Optimize CycleFold circuit MSM approach (#143)

In CycleFold we want to compute
$P_{folded} = P_0 + r ⋅ P_1 + r^2 ⋅ P_2 + r^3 ⋅ P_3 + ... + r^{n-2} ⋅ P_{n-2} + r^{n-1} ⋅ P_{n-1}$,
since the scalars follow the pattern r^i Youssef El Housni (@yelhousni)
proposed to update the approach of the CycleFold circuit to reduce the
number of constraints needed, by computing
$P_{folded} = (((P_{n-1} ⋅ r + P_{n-2}) ⋅ r + P_{n-3})... ) ⋅ r + P_0$.

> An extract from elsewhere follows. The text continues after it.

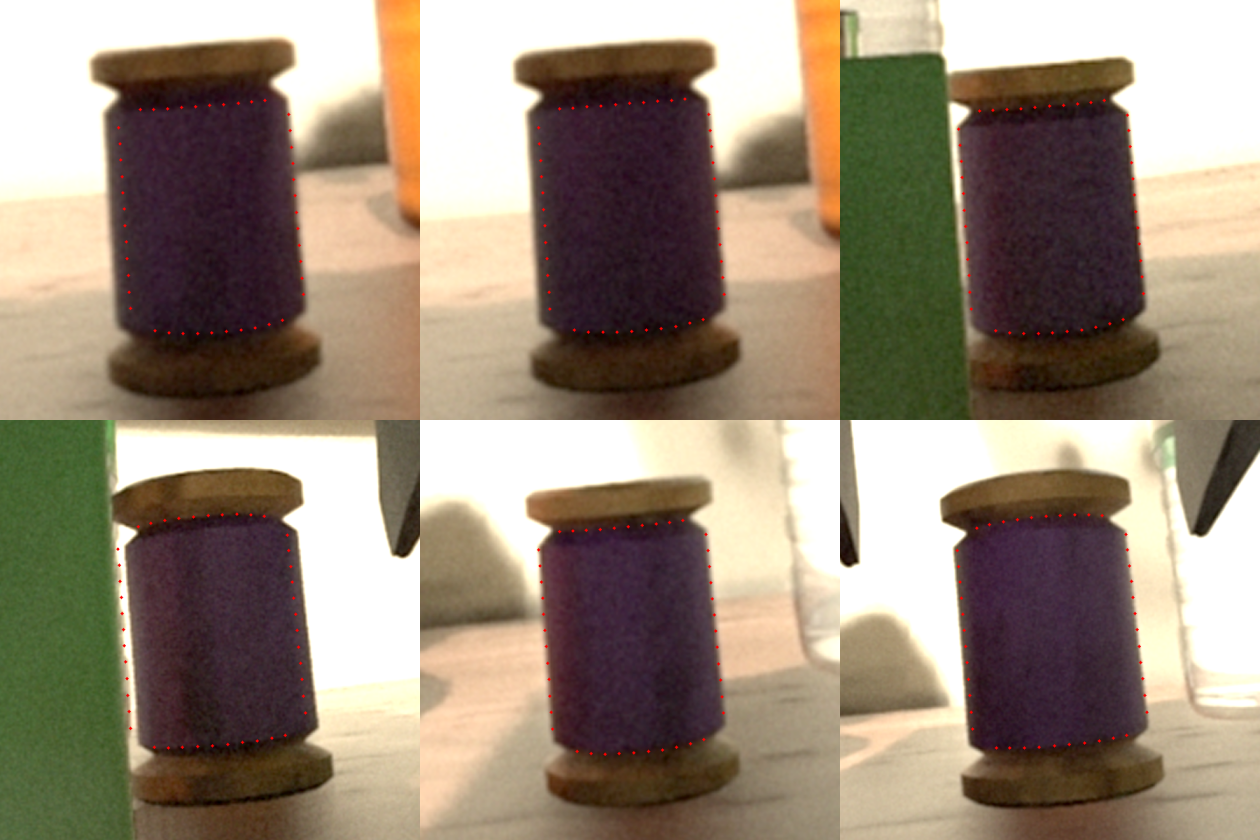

By itself, this update reduces the number of constraints as the number
of points being folded in the CycleFold circuit grows. But it also has
impact at the HyperNova circuit, where it removes the need of using the
bit representations of the powers of the random value, substancially
reducing the amount of constraints used by the HyperNova
AugmentedFCircuit.

The number of constraints difference in the CycleFold circuit and in
the HyperNova's AugmentedFCircuit:

- CycleFold circuit:

| num points* | old       | new       | diff     |
|-------------|-----------|-----------|----------|
| 2           | 1_354     | 1_354     | 0        |
| 3           | 2_683     | 2_554     | -129     |
| 4           | 4_012     | 3_754     | -258     |
| 8           | 9_328     | 8_554     | -744     |
| 16          | 19_960    | 18_154    | -1_806   |
| 32          | 41_224    | 37_354    | -3_870   |
| 64          | 83_752    | 75_754    | -7_998   |
| 128         | 168_808   | 152_554   | -16_254  |
| 1024        | 1_359_592 | 1_227_754 | -131_838 |

*num points: number of points being folded by the CycleFold circuit.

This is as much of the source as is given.